A tall snake plant sits in the corner of our dining room, and that simple plant makes me happy.  Recent weather forecast for frost signaled the time to bring potted plants indoors.  It felt good, almost soothing, to wipe the dust and grime off the long, narrow, strong leaves.  Partly because when I clean, I want to see a difference and this plant was dirty. But mostly, because it once belonged to my grandmother.

             A tall snake plant in a white pot always set on Grandma and Papa’s front porch.   She called it a mothers-in-law tongue, and her mother gave it to her.  As a kid, I didn’t really like it. The pointed, sharp leaves hurt when I brushed by arm or leg against them and I didn’t think it was pretty.  After Grandma’s death about thirty years ago, my aunt moved the plant to her house and shared two starter plants with me.  Grandma had few material things to pass on so I was really glad to have something that was hers; something she had nurtured.

            Snake plants require little care.  In fact, leave them alone and they grow well.  In the summer, I sat the pots outside and prided myself that the leaves were green and healthy.  When frost threatened, I moved the plants into a garage corner for the winter.  After many weeks, I noticed the tall leaves were limp. So, I set the pots in a bucket and poured water around the soil and left the plants in water all day. In fact, I left them for several days, and the leaves began to turn yellow.  I’d broken the #1 rule about care for snake plants: don’t overwater.

            Root rot killed one plant. Aunt Doris gave me detailed instructions to save the other one and she offered new starter plants, but I was determined to bring my small plant back to life. And I did, and now truly appreciate it as Grandma did hers.  

            The long, narrow, strong leaves earned this plant the name snake plant and prompted other names. Mothers-in-law because we mothers sometimes struggle to hold our tongues.  In Spain, it’s known as Saint George’s sword.  It’s also called viper’s bowstring because the stiff fiber in the leaves are strong. 

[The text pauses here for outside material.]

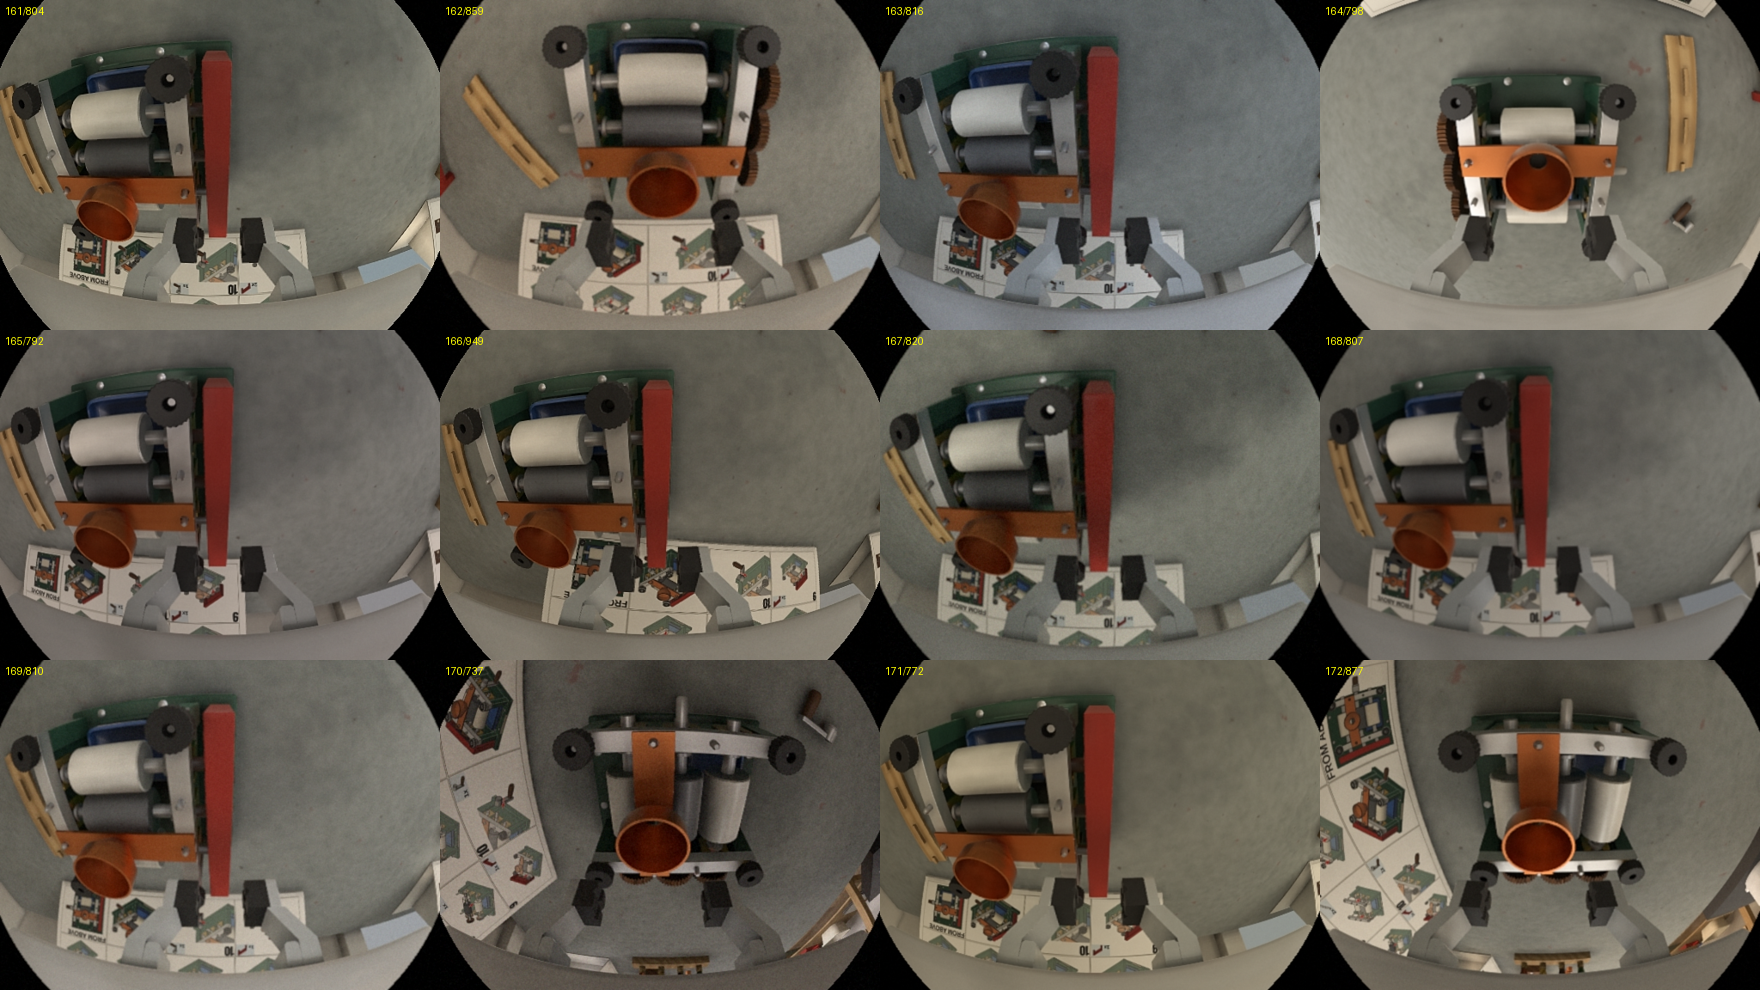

            Snake plants are succulent plants and their leaves retain water, similar to a cactus. I finally learned to water mine only when the top few inches of its soil are completely dry and to never pour water on the leaves.  I just learned that snake plants clean the air better than most plants because not only do they give off oxygen, they absorb high amounts of carbon monoxide and filter toxins in the air.  I’m sure Grandma didn’t know her plant helped to keep her healthy. 

            Now, the tallest leaf on my snake plant is about 40”and there are dozens of leaves, so many that it must be divided.  Next spring, I’ll give starter plants to my children.  Who knows how many generations might enjoy a simple snake plant?